Another problem we’re having – and I’m sorry to have such a long list – is Benjamin’s basic lack of respect for things. I told
you how he scratched all the wallpaper off the wall? Well, that hasn’t been the end of it. Like everyone, I was looking forward to reading books to Benjamin at bedtime. That’s one of the lovely things about being a new mum, right, being able to read to your little boy?

Well, one of the first times I tried, I pulled up a chair beside Benjamin’s crib and said, ‘I have a new book here and I’d love to read it to you.’ I speak to him in English like that because everyone says the best way for children to learn is just to speak English. And also, the sound of your voice can comfort them apparently, even if they don’t understand what is being said.
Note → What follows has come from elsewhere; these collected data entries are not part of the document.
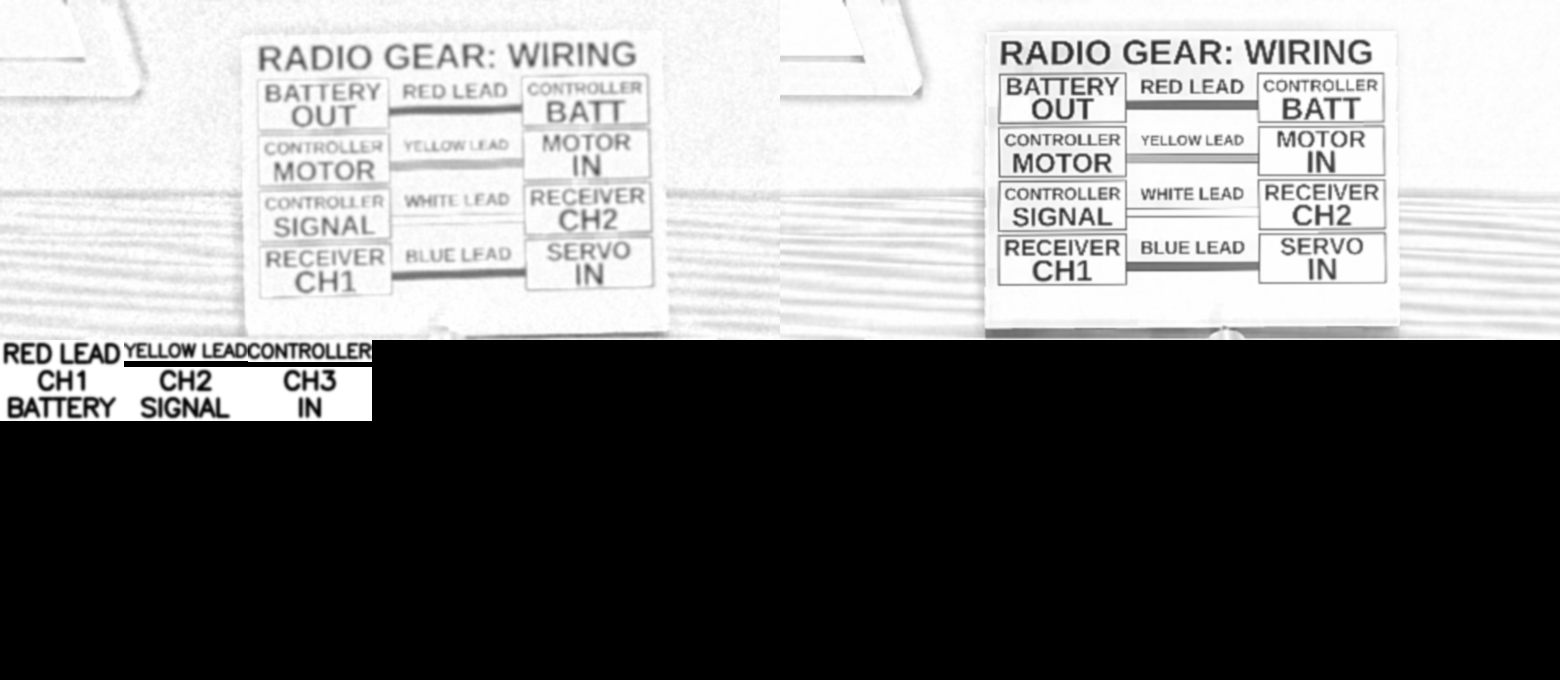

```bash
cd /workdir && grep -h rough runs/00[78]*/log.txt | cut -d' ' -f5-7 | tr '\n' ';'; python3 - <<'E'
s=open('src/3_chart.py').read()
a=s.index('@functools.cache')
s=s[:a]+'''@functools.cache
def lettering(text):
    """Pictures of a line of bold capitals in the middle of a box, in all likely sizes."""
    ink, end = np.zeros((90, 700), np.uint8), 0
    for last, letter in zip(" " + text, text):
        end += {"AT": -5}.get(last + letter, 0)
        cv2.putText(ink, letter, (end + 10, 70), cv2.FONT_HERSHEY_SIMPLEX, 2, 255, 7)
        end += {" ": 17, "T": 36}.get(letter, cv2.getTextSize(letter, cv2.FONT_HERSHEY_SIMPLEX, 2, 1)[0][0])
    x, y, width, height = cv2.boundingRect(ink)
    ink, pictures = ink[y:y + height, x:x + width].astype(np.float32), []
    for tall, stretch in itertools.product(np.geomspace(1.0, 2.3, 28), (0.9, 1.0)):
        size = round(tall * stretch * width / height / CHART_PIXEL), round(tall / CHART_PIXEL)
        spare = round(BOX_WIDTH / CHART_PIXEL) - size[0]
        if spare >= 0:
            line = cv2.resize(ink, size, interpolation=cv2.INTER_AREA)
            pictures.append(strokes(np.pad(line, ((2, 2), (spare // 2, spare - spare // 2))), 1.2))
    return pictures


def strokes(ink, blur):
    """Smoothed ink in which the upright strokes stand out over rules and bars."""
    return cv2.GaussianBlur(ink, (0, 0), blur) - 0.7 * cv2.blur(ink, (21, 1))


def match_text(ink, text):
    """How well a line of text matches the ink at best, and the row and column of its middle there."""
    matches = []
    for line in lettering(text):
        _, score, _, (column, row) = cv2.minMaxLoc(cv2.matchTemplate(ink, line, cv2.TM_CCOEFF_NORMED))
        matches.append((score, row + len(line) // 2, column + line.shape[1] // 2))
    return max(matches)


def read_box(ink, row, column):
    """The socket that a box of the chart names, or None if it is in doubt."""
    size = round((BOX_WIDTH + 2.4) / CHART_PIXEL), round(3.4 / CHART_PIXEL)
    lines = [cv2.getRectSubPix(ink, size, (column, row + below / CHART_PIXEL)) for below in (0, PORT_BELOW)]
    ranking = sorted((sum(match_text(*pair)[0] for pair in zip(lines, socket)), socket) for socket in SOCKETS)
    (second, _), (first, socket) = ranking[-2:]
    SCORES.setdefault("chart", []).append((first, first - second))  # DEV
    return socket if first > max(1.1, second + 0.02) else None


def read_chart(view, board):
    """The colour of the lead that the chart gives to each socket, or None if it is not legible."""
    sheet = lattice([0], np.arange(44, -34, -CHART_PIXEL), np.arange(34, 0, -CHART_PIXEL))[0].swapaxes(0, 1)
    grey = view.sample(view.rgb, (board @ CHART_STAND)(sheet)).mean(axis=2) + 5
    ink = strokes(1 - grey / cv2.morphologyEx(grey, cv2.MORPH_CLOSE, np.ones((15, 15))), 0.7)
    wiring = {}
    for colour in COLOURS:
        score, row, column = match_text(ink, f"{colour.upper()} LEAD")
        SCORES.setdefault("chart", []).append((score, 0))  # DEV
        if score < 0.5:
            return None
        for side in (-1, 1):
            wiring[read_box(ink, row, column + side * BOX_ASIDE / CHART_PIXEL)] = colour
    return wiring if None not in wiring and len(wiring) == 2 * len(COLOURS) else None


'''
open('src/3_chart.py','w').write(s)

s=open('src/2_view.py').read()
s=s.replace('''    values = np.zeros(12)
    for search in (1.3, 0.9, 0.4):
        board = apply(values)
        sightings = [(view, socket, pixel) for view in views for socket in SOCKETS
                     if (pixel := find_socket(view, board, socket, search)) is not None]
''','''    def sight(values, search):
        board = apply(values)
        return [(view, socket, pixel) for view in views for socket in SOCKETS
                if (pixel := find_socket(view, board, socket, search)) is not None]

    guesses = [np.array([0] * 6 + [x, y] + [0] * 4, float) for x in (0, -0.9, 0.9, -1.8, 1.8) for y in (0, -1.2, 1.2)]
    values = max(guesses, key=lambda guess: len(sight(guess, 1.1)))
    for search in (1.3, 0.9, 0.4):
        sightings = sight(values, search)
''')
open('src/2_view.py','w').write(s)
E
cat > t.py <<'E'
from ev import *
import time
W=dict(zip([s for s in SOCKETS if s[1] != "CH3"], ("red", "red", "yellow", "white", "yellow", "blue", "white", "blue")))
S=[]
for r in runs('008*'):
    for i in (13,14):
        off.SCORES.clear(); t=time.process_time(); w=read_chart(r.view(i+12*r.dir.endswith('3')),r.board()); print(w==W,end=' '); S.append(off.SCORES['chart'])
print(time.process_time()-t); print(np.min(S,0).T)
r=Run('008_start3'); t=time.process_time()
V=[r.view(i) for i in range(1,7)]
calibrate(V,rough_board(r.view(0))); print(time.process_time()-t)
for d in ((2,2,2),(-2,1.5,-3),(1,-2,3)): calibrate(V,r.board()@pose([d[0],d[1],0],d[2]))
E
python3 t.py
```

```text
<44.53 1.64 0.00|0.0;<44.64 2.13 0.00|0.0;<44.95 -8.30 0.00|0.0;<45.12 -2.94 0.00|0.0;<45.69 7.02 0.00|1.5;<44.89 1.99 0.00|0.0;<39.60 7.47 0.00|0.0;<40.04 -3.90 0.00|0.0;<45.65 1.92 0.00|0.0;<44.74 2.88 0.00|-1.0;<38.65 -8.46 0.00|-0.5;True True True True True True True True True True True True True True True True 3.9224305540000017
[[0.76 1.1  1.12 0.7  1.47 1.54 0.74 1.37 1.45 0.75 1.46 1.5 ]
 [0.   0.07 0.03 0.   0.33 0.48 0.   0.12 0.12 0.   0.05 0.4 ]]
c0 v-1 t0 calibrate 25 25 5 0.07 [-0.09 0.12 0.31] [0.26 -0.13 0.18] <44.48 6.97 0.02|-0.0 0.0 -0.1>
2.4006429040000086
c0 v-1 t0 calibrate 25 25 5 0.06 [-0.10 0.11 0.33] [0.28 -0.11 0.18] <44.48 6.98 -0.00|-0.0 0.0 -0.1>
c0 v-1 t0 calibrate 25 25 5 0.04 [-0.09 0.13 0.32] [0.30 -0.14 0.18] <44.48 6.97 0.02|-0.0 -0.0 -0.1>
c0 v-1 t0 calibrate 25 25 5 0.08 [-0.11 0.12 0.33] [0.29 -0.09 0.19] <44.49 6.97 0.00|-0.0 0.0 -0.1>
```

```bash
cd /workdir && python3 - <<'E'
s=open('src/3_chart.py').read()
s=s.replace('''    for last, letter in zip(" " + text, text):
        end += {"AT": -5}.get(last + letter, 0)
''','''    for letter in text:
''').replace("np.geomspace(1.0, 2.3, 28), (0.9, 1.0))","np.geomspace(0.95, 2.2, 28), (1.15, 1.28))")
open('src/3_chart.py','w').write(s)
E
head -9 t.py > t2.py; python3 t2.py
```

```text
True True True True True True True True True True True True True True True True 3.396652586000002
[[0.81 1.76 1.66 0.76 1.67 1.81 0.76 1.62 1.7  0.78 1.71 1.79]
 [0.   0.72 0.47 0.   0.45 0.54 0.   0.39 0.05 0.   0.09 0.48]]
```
I opened the book – it was a thick cardboard picture book – and began to read. I turned each page slowly, and I gave a commentary: ‘Look at this, Benjamin! A blue horse! Have you seen a horse before?’ I might as well have been talking to myself for all the reaction I got, and in the end, when I was finished reading, I just said, ‘Alright, I’ll leave the book here for you, Benjamin, and I’ll leave your night light on. Maybe you can look at the pictures? Anyway, good night.’

I didn’t dare try to lean into the crib to kiss him, and instead I stretched out an arm and put my palm on the curve of his bony spine. Just like every other time, he flinched at my touch.

I left him to it, and watched for a while on the monitor, but there was no real movement. Then, in the morning, when I went into Benjamin’s room, I saw that he’d torn all the hard pages out of the book and thrown them around. I was very upset and trying not to show it because everyone says that’s the worst thing you can do and you just have to be patient. Believe me, I’m trying.